The Controversy Over Neverwinter Night’s EULA

The beta toolset for Neverwinter Nights was released over the weekend and it looked pretty impressive until a raging debate was started on Slashdot over the phrasing of the toolset’s EULA. Section 4(b) of the license says,

By distributing or permitting the distribution of any of your Modules, you hereby grant back to INFOGRAMES and BIOWARE an irrevocable royalty-free right to use and distribute them by any means. Infogrames or BIOWARE may at any time and in its sole discretion revoke your right to make your Modules publicly available.

Now the first part — that Infogrames and Bioware would have an “irrevocable” right to redistribute publicly available mods is pretty standard in the EULA’s for these sorts games. Which doesn’t mean that they are right. As people on Slashdot noted, this is like someone who makes a compiler asserting a property interest in programs compiled using that software. Or, Microsoft claiming a property interest in documents created with Word (well, give them a few years there).

What is unusual is Infogrames and Bioware’s assertion that they have a right to revoke the ability of an individual to make his or her modules for the game publicly available. People are always going to want to make content and mods that somebody finds objectionable. For these companies to assert this right is a bit like Microsoft asserting that it has the right to force people it disagrees with to stop using Word.

Software tools are obviously used by individuals who most of us find despicable. I was reading a story the other day about white supremacists using commonly available audio compression schemes available from Real, Microsoft and others to distribute their hateful message.
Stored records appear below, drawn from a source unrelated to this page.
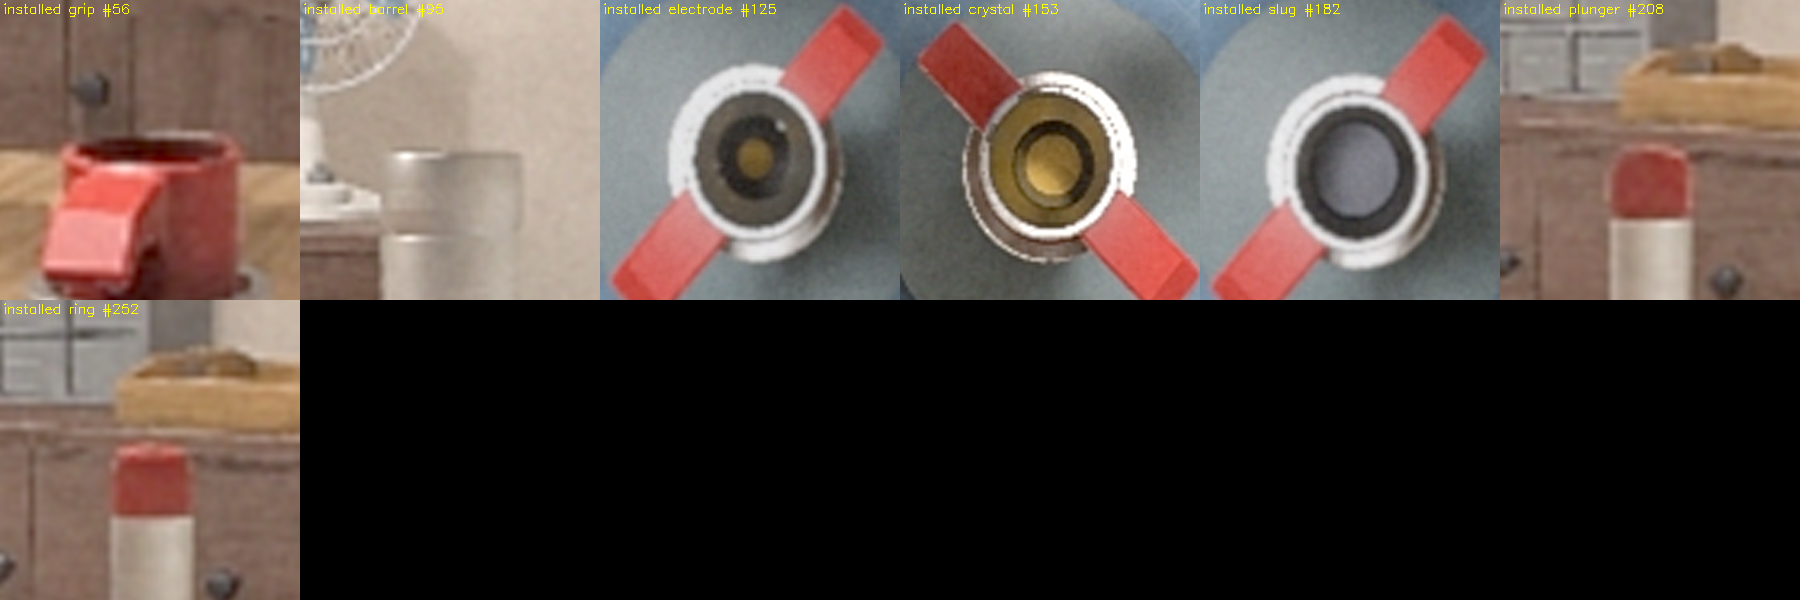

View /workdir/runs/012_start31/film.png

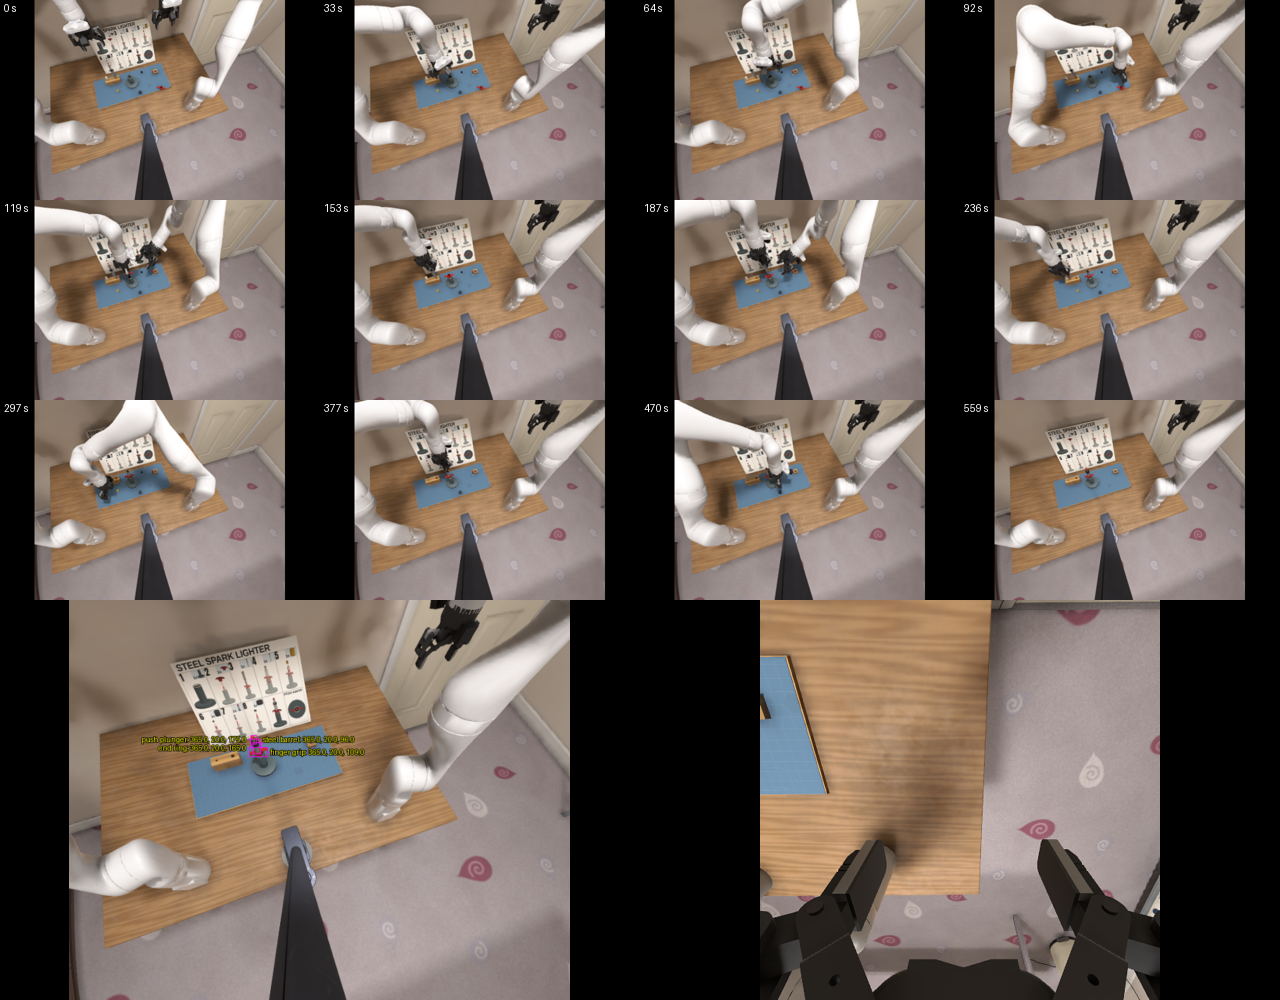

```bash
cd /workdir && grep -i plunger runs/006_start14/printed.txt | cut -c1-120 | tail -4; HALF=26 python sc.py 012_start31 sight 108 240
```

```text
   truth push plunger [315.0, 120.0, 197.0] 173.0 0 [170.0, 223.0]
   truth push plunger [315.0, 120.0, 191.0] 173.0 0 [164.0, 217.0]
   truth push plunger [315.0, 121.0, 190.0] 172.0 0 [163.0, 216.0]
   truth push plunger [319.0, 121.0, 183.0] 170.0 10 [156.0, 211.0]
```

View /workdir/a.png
Should those companies include clauses that bar people with certain viewpoints from using their software? That would be an enormous mistake.

Part of the problem here with Neverwinter Nights, though, is the additional intersection of copyright and trademark issues, with Bioware and Infogrames probably relying on lawyers concerned that the companies do not dilute their intellectual property through dilution of same over the Internet.

The controversy did have on positive effect — Bioware said that it would have its lawyers reexamine the EULA and respond sometime later this week.